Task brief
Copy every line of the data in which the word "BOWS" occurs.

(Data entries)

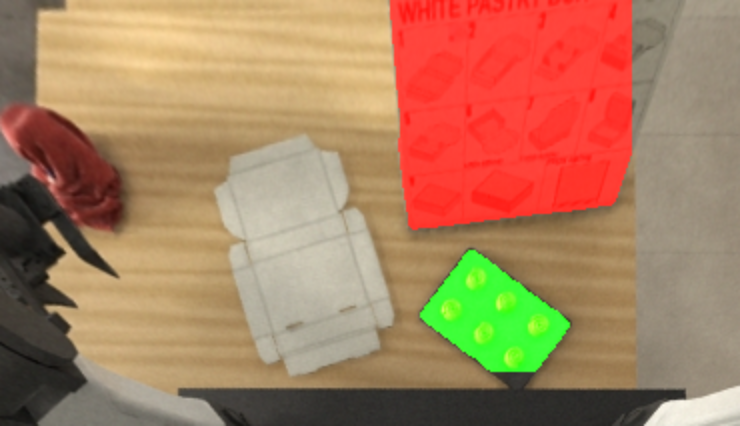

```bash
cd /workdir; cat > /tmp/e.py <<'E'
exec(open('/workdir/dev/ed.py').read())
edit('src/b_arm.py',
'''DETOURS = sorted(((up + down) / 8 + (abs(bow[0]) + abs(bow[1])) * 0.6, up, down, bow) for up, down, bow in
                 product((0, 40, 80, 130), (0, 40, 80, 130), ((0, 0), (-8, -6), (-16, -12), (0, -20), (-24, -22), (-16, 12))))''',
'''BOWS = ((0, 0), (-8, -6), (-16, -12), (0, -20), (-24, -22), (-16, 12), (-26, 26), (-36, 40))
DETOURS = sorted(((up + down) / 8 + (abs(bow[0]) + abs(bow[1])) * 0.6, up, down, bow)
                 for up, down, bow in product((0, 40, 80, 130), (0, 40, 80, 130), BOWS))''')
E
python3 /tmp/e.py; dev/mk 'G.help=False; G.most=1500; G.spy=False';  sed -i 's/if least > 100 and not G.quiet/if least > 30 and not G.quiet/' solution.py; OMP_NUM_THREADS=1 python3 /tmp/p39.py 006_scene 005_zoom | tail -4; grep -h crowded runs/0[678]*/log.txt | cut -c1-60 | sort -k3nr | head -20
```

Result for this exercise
'''BOWS = ((0, 0), (-8, -6), (-16, -12), (0, -20), (-24, -22), (-16, 12), (-26, 26), (-36, 40))
                 for up, down, bow in product((0, 40, 80, 130), (0, 40, 80, 130), BOWS))''')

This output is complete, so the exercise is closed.